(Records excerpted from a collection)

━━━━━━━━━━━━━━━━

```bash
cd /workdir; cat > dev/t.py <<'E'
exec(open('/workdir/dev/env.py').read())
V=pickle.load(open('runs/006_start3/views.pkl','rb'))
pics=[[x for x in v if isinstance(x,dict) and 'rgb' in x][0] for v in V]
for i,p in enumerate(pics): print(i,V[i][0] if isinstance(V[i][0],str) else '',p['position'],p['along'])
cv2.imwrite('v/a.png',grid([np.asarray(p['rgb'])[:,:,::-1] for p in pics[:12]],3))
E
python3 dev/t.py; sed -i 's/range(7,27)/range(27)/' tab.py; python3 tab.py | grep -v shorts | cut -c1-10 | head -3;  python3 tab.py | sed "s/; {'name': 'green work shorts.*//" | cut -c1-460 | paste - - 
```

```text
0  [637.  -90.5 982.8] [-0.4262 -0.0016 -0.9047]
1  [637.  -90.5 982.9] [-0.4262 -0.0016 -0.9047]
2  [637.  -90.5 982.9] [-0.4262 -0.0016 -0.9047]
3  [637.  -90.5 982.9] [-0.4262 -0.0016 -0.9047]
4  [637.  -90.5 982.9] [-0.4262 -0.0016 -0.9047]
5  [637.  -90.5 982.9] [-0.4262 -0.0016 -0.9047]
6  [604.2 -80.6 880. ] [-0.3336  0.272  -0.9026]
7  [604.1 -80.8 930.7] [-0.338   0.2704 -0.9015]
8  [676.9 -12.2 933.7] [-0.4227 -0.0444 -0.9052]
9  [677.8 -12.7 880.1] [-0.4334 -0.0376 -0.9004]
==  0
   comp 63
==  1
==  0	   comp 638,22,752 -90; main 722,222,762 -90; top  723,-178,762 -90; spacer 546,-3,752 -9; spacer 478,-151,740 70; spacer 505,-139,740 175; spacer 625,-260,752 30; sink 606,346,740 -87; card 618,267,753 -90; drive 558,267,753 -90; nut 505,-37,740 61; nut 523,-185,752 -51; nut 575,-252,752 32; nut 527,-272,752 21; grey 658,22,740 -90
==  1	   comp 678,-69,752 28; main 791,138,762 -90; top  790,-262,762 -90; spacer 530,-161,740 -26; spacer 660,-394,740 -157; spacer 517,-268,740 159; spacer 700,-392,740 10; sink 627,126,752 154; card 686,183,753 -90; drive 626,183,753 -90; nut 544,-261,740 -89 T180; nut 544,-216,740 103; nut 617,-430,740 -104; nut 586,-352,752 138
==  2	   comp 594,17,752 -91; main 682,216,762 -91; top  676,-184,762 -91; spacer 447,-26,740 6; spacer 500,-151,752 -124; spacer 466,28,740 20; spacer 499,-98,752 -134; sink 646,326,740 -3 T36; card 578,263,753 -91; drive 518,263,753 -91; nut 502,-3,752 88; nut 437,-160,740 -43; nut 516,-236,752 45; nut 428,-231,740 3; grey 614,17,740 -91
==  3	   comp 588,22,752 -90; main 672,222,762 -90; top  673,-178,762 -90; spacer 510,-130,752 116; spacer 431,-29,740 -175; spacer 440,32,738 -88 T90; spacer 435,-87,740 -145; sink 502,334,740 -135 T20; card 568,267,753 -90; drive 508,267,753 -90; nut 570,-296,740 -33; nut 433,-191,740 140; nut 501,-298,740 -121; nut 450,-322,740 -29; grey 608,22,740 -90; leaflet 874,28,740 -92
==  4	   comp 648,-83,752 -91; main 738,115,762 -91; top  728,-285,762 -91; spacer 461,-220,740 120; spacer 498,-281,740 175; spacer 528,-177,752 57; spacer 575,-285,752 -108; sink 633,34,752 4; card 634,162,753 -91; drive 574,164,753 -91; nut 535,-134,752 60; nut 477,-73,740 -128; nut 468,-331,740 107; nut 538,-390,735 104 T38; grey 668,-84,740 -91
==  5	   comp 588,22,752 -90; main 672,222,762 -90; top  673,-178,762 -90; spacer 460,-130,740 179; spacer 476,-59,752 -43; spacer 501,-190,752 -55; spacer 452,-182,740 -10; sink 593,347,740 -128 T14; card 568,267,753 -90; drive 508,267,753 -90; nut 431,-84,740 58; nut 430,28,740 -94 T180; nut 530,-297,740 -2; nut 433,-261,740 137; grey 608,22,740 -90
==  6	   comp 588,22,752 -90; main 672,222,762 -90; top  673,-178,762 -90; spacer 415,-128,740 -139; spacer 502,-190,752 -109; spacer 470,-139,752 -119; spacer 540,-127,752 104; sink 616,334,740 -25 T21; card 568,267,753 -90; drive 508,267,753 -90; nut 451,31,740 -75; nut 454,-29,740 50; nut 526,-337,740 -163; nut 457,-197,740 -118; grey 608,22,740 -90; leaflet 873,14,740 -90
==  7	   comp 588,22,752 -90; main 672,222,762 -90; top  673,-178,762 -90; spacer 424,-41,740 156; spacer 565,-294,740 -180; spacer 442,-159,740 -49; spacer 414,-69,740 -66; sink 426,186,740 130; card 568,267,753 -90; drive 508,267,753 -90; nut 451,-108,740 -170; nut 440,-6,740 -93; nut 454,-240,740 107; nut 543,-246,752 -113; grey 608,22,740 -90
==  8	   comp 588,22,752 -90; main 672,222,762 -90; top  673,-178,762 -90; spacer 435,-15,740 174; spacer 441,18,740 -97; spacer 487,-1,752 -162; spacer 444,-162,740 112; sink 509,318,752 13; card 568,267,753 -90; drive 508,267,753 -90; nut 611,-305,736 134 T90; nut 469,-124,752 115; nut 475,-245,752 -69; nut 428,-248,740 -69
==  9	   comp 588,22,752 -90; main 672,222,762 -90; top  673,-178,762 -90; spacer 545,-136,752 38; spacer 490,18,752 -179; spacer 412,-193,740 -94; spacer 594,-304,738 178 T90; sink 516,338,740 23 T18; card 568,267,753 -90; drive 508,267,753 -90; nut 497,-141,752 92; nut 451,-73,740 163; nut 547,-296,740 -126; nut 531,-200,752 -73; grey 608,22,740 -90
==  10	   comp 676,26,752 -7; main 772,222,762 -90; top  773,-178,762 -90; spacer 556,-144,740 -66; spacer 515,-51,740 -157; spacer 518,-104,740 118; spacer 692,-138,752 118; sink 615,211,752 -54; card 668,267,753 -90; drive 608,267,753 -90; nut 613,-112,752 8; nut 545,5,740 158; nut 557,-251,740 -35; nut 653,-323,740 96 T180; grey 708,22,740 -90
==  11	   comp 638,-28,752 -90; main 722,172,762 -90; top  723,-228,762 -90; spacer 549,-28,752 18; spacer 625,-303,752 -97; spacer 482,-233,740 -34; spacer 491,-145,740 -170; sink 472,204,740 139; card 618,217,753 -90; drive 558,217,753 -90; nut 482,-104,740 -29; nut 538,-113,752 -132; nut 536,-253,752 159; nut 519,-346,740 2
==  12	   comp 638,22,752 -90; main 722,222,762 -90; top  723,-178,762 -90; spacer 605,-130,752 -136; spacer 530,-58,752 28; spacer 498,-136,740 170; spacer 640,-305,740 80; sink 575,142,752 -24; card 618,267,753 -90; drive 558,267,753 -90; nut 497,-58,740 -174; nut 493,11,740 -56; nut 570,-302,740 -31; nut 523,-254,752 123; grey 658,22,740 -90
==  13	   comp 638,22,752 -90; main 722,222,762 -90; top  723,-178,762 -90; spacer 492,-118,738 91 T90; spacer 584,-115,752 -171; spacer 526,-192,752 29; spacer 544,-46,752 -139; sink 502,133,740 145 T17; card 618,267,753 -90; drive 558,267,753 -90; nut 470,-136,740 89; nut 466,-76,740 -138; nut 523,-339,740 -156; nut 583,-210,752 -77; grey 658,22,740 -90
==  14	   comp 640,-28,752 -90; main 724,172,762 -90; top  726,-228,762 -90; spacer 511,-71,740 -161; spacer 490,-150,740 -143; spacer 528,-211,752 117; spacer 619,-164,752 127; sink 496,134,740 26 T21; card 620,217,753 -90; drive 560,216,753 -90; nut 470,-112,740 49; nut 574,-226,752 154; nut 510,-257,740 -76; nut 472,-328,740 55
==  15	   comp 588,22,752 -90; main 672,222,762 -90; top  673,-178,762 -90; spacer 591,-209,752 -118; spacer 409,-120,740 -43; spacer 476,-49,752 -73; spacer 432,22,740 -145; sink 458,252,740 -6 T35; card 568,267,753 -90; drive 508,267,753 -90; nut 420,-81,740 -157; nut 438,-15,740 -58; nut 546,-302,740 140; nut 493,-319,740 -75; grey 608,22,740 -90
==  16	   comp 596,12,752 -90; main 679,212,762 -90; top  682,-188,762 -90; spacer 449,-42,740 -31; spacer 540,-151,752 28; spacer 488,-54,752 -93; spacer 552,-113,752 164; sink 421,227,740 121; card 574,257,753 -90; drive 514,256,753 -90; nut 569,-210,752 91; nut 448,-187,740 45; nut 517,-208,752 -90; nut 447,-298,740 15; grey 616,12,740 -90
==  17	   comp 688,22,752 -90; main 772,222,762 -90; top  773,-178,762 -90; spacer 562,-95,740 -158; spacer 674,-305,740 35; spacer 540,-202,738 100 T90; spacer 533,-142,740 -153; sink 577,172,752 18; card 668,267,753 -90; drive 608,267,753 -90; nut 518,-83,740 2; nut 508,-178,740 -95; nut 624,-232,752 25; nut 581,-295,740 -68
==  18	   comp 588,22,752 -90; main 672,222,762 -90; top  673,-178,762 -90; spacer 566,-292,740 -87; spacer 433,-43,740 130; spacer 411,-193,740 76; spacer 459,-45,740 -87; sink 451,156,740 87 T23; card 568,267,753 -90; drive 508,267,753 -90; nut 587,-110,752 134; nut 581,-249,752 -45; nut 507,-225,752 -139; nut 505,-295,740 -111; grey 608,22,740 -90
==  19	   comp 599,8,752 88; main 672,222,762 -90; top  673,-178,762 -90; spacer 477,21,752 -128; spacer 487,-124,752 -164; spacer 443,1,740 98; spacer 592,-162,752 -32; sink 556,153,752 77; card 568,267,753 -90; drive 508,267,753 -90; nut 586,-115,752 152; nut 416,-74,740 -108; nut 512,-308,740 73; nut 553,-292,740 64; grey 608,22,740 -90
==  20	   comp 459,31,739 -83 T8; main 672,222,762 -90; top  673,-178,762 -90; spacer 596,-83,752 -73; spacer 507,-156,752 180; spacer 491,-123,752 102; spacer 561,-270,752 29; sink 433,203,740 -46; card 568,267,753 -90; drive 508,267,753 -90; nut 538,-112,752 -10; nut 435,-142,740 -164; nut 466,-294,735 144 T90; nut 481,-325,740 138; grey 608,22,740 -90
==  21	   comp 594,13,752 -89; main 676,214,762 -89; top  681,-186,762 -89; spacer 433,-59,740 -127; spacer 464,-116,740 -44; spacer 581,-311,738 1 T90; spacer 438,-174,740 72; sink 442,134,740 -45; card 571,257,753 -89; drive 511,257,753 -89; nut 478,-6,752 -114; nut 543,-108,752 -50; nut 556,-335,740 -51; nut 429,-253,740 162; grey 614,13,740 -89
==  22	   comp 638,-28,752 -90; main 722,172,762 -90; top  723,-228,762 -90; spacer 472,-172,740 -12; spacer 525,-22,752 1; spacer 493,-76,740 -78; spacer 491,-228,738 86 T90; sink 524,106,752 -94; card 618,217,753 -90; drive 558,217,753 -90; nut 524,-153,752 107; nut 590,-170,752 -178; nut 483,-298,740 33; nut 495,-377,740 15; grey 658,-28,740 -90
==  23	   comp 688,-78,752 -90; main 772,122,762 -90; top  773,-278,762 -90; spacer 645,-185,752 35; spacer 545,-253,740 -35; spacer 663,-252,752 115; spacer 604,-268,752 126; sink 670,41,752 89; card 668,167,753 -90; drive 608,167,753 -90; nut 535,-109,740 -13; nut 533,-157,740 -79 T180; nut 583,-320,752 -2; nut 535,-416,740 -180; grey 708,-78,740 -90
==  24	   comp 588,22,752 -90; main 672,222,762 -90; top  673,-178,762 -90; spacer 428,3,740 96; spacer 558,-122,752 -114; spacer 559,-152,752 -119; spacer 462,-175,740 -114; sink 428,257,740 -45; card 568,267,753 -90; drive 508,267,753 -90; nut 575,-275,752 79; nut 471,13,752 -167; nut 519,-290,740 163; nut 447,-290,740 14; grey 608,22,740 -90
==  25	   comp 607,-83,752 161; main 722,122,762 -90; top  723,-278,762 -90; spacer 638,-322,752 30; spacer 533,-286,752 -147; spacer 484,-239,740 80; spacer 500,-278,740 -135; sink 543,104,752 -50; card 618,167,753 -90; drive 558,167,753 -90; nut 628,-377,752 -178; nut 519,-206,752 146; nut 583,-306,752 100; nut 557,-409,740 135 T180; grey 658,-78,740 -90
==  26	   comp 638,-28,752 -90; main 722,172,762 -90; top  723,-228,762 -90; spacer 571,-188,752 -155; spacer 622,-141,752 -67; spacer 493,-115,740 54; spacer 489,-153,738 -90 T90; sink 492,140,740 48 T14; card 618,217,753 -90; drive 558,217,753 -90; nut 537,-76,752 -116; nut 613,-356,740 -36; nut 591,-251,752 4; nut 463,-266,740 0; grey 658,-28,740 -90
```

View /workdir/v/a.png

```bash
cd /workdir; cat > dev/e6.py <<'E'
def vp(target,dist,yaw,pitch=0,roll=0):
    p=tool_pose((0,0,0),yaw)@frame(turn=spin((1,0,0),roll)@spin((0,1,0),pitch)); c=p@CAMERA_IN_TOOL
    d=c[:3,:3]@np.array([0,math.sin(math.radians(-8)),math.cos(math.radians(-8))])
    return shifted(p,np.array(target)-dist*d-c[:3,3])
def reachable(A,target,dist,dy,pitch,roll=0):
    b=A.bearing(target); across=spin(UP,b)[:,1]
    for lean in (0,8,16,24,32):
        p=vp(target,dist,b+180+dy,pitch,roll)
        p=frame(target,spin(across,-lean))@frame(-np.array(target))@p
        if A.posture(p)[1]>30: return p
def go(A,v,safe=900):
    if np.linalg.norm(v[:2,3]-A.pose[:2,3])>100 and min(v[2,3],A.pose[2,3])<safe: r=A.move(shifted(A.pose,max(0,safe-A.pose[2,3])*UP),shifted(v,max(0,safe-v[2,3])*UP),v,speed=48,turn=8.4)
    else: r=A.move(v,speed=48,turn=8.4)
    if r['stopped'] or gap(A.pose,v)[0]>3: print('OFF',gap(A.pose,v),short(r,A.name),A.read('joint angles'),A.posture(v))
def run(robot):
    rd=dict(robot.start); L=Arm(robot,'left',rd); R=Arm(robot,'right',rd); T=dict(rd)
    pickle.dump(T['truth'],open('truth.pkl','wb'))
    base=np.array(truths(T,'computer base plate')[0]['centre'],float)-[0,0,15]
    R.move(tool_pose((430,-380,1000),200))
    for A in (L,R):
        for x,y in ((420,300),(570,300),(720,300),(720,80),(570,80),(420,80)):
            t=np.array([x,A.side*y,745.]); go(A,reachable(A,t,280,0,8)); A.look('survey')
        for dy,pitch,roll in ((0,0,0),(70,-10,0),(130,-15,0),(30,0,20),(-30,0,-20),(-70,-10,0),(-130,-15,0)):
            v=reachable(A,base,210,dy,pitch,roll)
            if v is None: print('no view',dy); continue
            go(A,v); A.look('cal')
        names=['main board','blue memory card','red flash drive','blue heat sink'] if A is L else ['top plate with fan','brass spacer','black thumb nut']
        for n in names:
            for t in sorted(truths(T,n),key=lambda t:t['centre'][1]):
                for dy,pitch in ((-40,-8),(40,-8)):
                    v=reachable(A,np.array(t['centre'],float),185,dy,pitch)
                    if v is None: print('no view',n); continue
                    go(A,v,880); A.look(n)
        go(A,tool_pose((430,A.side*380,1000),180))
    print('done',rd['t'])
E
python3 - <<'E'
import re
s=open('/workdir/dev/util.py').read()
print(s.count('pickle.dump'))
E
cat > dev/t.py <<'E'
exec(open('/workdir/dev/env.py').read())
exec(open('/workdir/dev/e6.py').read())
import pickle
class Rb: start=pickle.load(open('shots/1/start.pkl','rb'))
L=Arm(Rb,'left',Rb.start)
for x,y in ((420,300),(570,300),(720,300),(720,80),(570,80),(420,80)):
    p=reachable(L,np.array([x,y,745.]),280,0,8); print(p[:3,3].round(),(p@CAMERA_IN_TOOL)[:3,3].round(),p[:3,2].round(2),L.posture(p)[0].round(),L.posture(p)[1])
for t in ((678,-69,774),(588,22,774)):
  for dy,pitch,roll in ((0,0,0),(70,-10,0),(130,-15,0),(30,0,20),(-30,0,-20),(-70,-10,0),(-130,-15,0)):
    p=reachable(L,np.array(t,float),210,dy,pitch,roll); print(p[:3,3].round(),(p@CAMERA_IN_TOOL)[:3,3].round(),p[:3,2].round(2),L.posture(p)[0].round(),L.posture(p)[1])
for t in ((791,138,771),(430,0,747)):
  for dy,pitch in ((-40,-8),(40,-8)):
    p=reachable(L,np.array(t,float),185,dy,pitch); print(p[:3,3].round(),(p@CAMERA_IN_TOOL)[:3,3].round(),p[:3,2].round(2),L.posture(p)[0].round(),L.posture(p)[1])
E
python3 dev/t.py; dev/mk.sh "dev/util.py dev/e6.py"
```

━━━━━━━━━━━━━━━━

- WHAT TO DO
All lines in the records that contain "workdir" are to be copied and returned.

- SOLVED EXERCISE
cd /workdir; cat > dev/t.py <<'E'
exec(open('/workdir/dev/env.py').read())
View /workdir/v/a.png
cd /workdir; cat > dev/e6.py <<'E'
s=open('/workdir/dev/util.py').read()
exec(open('/workdir/dev/env.py').read())
exec(open('/workdir/dev/e6.py').read())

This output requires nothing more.